該当項目があれば、かかりつけ医にご相談ください。
逆流性食道炎の治し方
逆流性食道炎の治療の基本は生活スタイルの改善と薬です。
生活スタイルの改善
逆流性食道炎を悪化させる食習慣の典型としては 仕事で帰宅が遅いので深夜に晩ご飯を食べて、お酒をのんで、すぐ寝る。です。
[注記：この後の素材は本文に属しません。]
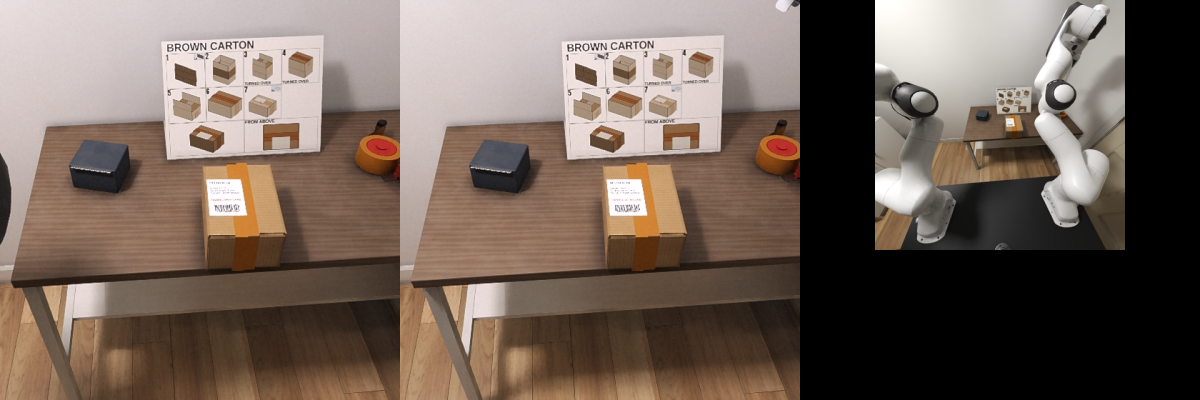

晩ご飯を食べてすぐ寝る、当然胃液は食道に逆流します。
逆流性食道炎をよくするために、上記のような生活をさける必要があります。
深夜の晩ご飯をさける
寝る直前までのアルコールはさける
高脂肪食で逆流性食道炎が悪化するので、晩ご飯のカロリーをひかえる
その分お昼にしっかり食べる
間食をしない などです。
薬による治療
逆流性食道炎は胃酸が食道にあがってくる病気です。
上がってくる酸を抑えることで症状がすみやかに改善します。
プロトンポンプ阻害薬(PPI)が有効です。タケプロン、パリエット、オメプラール、ネキシウム、タケキャブなどがPPIで、1日1回飲むだけで胃酸をグッと押さえつけてくれます。
逆流性食道炎を放置するとがんになる?
逆流性食道炎があると、食道にキズつき、炎症がおきます。
食道に炎症がつづくと、バレット食道になります。
バレット食道が食道がんの発生母地(なりやすい状態)となるのです。
正常食道→逆流性食道炎が持続→バレット食道→食道がん バレット食道が全て癌になるわけではありません、しかしバレット食道ある人、ない人を比べるとはるかにバレット食道をもっている人の方が食道腺癌が増えることが知られています。
逆流性食道炎を放置するとがんになる?
の答えは 必ず食道がんになるわけではないが、リスクが高まる といえます。
逆流性食道炎の治療とともに、胃カメラで食道をチェックすることが大切です。
まとめ
・逆流性食道炎の代表的な症状は「胸やけ」「胃酸のこみあげ」です。
・その他、食道つっかえ感、咳、声がれ、胸の痛みなど、さまざまな症状が逆流性食道炎でおきます。
・逆流性食道炎の診断は問診と胃カメラによる精密検査の両方で診断、治療法を判断します。